Wie läuft eigentlich die Entscheidungsfindung im Verlag ab?

  • Mich würde mal interessieren, wie da der Prozess ist, wenn neue Manuskripte gesichtet werden.


    Entscheidet der Lektor allein, in Rücksprache mit dem Programmchef, oder gibt es regelmäßige Konferenzen, wo das Ganze den anderen präsentiert wird? Was muss er dafür vorbereiten?

    Und wie oft würden diese Konferenzen stattfinden (wöchentlich, vierteljährlich, nur einmal für den Herbst und dann wieder für Frühjahr ...)?

    Werden Titel kurzfristig in bereits geplante Programme aufgenommen?
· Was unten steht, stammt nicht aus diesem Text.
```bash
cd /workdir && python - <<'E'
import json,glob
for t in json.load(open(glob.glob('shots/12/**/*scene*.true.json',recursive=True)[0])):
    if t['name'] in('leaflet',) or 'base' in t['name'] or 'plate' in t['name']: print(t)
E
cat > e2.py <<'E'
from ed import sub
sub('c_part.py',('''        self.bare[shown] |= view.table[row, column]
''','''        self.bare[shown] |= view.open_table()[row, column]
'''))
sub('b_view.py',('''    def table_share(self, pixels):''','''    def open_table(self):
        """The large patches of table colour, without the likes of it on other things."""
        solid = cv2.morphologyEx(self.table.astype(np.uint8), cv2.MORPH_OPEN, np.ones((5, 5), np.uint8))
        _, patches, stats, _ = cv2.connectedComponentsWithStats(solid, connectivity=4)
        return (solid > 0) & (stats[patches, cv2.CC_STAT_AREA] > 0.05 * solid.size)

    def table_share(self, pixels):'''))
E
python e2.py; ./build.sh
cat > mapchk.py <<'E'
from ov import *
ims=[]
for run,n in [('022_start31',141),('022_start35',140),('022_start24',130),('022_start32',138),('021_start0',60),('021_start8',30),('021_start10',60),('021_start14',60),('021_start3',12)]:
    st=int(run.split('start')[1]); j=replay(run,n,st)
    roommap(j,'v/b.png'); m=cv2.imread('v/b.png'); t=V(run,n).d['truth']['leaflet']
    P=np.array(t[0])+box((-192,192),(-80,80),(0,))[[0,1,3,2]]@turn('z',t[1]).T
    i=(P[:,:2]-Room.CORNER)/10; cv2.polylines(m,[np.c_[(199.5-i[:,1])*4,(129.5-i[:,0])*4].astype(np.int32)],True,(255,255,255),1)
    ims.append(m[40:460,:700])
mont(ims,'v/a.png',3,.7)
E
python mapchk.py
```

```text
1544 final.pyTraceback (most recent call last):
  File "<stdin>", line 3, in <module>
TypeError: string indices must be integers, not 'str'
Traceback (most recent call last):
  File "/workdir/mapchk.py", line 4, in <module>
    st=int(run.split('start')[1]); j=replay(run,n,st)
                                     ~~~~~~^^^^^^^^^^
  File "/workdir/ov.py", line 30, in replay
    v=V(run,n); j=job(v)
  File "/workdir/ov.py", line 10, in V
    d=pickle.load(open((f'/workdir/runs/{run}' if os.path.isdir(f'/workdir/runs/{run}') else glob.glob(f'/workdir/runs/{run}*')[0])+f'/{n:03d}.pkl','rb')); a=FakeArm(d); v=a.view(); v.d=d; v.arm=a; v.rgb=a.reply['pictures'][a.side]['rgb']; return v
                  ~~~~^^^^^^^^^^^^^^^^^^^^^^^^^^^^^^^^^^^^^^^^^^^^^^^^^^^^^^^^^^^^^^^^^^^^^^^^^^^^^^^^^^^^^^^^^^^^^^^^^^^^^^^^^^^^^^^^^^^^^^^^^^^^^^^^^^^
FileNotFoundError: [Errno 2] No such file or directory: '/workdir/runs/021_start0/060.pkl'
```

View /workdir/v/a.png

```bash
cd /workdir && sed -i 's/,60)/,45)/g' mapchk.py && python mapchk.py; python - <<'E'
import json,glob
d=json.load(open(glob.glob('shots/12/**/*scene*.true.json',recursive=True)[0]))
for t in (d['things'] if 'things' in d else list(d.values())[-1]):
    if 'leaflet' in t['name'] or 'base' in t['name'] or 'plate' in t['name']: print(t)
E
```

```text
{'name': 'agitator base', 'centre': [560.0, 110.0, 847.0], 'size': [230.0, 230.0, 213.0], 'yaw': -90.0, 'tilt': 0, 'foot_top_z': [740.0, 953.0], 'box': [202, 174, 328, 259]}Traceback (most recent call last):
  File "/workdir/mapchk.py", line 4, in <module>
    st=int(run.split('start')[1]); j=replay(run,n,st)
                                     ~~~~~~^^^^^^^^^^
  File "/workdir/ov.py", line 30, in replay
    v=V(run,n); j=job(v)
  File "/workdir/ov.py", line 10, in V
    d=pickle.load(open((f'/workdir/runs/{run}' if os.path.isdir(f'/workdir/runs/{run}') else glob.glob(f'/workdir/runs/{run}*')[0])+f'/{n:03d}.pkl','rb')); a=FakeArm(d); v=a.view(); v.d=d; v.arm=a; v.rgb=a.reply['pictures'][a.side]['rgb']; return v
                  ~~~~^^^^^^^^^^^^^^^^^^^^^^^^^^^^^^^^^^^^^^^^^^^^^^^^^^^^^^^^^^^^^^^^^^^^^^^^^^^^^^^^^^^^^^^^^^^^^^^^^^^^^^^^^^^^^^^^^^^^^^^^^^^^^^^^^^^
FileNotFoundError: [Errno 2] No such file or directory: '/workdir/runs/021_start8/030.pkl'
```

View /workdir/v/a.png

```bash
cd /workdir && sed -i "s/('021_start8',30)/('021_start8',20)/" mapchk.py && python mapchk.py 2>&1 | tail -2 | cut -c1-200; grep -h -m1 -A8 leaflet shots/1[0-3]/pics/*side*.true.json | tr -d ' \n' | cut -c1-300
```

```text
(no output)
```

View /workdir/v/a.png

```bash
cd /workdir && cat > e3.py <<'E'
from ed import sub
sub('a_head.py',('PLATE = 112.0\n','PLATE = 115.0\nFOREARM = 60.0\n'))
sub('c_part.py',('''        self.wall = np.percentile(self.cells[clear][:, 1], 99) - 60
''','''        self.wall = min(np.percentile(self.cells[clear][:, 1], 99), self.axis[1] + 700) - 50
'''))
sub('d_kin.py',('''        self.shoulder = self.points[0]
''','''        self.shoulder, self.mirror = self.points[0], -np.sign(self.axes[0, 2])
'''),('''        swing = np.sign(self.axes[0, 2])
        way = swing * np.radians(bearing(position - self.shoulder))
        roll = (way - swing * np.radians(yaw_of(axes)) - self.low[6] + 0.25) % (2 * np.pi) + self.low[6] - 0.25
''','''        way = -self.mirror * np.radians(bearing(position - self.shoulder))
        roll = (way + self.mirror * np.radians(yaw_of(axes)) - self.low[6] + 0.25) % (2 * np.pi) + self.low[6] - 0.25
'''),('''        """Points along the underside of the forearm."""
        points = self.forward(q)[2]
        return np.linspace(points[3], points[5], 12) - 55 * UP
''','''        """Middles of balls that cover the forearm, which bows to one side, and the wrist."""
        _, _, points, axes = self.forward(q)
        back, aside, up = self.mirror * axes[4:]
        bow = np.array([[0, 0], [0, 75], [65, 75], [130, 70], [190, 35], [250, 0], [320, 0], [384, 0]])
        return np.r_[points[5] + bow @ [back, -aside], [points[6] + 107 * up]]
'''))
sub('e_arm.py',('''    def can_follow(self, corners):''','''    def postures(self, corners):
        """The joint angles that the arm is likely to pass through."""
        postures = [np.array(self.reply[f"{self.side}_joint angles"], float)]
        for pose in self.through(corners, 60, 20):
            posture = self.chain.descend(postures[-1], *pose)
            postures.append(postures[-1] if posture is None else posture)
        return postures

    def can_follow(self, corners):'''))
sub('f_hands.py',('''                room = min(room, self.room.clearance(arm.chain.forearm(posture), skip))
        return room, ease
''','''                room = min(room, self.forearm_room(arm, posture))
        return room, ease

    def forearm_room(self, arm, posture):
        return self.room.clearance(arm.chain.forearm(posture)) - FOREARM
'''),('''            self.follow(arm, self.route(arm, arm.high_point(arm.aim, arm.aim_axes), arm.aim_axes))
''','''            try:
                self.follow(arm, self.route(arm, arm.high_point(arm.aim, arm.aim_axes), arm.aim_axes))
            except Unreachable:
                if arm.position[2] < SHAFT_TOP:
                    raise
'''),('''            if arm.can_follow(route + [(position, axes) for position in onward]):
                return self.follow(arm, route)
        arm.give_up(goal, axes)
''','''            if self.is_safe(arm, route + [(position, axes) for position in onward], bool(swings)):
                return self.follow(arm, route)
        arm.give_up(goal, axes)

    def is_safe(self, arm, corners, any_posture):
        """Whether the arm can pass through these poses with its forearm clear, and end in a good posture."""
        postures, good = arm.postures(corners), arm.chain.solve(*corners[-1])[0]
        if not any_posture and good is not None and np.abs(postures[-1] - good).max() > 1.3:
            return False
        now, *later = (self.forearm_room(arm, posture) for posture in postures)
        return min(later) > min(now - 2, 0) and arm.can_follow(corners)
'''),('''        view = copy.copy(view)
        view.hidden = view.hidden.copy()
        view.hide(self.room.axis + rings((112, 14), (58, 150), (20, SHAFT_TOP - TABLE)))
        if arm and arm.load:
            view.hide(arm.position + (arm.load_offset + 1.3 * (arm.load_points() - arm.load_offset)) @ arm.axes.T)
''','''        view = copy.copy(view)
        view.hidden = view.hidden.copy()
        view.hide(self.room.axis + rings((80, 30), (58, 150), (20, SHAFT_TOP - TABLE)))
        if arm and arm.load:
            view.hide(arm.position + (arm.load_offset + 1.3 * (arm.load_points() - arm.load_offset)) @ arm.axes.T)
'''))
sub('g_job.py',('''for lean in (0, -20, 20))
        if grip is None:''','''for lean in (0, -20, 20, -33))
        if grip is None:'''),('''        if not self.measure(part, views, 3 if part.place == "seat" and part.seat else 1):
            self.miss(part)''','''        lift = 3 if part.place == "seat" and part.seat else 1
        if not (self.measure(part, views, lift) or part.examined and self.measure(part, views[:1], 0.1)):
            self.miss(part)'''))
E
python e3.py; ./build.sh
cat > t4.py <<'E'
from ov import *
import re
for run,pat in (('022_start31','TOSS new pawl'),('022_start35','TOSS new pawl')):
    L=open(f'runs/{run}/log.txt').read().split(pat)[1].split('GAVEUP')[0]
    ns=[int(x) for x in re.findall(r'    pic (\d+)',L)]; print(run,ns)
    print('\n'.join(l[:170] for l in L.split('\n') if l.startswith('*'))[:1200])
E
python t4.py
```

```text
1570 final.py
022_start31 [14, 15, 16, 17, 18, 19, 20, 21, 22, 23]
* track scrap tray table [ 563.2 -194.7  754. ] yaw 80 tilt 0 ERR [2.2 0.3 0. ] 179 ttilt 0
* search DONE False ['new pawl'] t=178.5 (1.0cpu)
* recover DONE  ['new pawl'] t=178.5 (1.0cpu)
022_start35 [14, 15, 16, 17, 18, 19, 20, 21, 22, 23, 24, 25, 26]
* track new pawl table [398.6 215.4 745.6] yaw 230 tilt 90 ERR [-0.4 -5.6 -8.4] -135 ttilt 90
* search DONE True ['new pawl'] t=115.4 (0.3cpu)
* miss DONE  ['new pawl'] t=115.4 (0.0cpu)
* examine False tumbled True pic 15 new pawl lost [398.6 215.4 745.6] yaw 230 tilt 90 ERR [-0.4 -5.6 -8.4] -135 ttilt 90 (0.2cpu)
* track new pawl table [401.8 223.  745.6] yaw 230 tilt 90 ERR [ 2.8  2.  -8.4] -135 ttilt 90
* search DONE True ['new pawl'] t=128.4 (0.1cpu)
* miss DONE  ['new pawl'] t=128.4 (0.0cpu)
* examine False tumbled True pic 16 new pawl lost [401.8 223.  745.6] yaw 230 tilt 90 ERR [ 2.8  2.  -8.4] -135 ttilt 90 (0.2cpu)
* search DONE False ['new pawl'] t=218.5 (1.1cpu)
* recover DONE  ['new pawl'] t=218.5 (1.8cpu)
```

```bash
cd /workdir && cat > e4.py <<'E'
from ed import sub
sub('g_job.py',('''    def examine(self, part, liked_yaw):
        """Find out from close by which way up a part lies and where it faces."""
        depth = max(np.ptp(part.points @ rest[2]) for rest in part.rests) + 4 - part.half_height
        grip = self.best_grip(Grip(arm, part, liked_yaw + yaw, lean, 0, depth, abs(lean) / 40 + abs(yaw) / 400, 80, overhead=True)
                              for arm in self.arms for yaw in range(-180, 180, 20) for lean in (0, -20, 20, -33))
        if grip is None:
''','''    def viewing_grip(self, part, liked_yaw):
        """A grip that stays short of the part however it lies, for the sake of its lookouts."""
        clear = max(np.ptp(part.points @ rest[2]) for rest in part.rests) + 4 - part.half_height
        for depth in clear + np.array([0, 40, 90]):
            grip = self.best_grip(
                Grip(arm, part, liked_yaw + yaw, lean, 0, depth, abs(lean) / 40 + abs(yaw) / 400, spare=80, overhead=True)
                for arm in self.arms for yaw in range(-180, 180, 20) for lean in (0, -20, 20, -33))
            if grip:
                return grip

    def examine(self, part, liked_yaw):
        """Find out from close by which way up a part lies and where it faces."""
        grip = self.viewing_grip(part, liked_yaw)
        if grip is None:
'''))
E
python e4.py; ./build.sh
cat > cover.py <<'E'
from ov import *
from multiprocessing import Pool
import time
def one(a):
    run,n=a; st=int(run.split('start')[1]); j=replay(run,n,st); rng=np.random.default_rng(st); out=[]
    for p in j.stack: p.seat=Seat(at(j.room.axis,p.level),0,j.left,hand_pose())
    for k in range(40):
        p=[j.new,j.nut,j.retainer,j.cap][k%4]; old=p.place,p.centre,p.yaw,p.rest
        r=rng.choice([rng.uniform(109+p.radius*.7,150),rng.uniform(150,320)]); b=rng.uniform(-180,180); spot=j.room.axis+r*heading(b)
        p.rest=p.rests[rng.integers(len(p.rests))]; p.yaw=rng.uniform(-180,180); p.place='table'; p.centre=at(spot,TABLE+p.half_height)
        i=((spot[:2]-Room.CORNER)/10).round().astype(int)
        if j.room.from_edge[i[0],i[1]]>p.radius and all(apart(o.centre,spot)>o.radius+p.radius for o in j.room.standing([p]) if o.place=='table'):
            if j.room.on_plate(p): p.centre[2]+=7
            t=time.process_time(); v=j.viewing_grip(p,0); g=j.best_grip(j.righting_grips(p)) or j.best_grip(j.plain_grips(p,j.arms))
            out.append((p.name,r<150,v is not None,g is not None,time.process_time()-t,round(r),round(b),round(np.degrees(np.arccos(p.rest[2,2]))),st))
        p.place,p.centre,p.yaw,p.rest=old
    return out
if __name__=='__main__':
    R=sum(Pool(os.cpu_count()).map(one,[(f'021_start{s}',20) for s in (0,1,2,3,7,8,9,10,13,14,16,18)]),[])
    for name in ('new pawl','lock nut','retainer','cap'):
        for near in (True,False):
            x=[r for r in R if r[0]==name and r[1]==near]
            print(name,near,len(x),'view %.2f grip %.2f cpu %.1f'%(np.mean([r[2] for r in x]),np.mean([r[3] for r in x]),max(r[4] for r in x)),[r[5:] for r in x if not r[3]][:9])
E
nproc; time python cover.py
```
    Oder kann man das gar nicht so pauschal sagen, weil jeder Verlag anders vorgeht?


    Fragen über Fragen.

  • Üblicherweise entscheiden die Lektoren und -innen in Abstimmung mit der Programmleitung, ob ein Titel für die Inverlagnahme infrage kommt oder nicht, was nicht nur von der Qualität des angebotenen Textes abhängt, sondern auch davon, wie viele Plätze noch frei sind, welche Titel sonst im fraglichen Programm (Frühjahr/Herbst) schon gesetzt sind, wie eventuell die Quoten aussehen und ob es Konkurrenz im eigenen Haus/selben Programm gäbe, was aber auch dazu führen kann, dass ein Vertrag angeboten wird, aber für ein späteres Programm. Eigentlich sind es die Programmkonferenzen, die die endgültige Entscheidung auf Vorlage der Programmleitung und des Lektorats treffen, wo dann noch Marketing und Vertreter hinzukommen, die den Markt sehr gut kennen und einschätzen können, ob sich Titel anbieten lassen. Diese Konferenzen finden bei großen Publikumsverlagen zweimal im Jahr statt, jeweils für das kommende Jahr. Aber es gibt zwischendrin auch immer wieder die Möglichkeit, Titel einzuschieben, und wenn Auktionen stattfinden oder besonders interessante Texte angeboten werden, wird natürlich auch schneller entschieden (Lektorat in Abstimmung mit der Programmleitung), so dass auf den Programmkonferenzen auch Titel vorgestellt werden, die schon für das jeweilige Programm feststehen, weil sie längst gekauft sind. Viele Verlage lösen sich immer mehr von der starren Semestertaktung oder mischen sie mit spontanen Platzierungen. Das passiert bei besonders aktuellen Titeln sowieso.

  • Vielen Dank Sören Prescher und vielen Dank besonders an Tom für die sehr ausführliche und aufschlussreiche Antwort.


    Habe jetzt auch gesehen, dass Hans Peter Roentgen darüber 2003 ein Büchlein geschrieben hat. Ich werde es mir beizeiten mal zu Gemüte führen, auch wenn bestimmt einiges outdated ist.


    Lieben Dank noch einmal für diese Erklärungen. Die waren echt hilfreich.